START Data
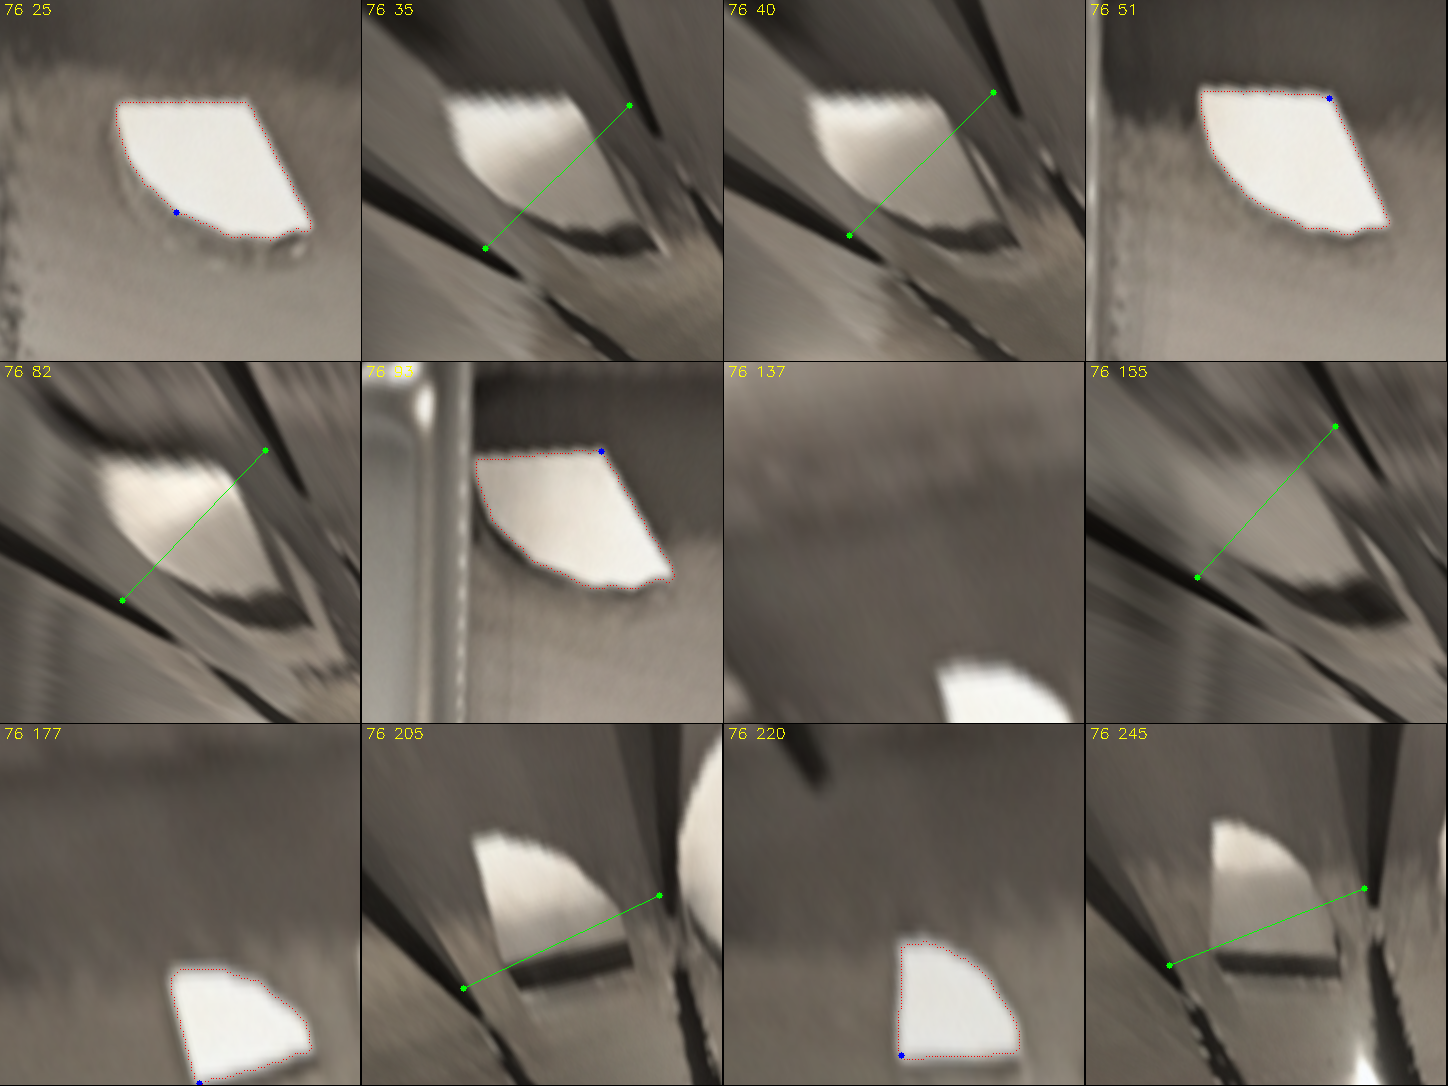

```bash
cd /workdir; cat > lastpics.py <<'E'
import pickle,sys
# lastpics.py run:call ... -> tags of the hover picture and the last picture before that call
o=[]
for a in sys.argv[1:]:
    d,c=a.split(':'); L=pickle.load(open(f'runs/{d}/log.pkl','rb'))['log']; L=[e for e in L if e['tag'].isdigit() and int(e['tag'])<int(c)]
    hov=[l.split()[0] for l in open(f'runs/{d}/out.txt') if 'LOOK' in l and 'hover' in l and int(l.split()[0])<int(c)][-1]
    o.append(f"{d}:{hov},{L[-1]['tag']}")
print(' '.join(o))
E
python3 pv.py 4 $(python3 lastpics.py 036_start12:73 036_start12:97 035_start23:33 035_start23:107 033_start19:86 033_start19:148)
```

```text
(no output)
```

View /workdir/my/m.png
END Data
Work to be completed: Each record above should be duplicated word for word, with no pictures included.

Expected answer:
```bash
cd /workdir; cat > lastpics.py <<'E'
import pickle,sys
# lastpics.py run:call ... -> tags of the hover picture and the last picture before that call
o=[]
for a in sys.argv[1:]:
    d,c=a.split(':'); L=pickle.load(open(f'runs/{d}/log.pkl','rb'))['log']; L=[e for e in L if e['tag'].isdigit() and int(e['tag'])<int(c)]
    hov=[l.split()[0] for l in open(f'runs/{d}/out.txt') if 'LOOK' in l and 'hover' in l and int(l.split()[0])<int(c)][-1]
    o.append(f"{d}:{hov},{L[-1]['tag']}")
print(' '.join(o))
E
python3 pv.py 4 $(python3 lastpics.py 036_start12:73 036_start12:97 035_start23:33 035_start23:107 033_start19:86 033_start19:148)
```

```text
(no output)
```

View /workdir/my/m.png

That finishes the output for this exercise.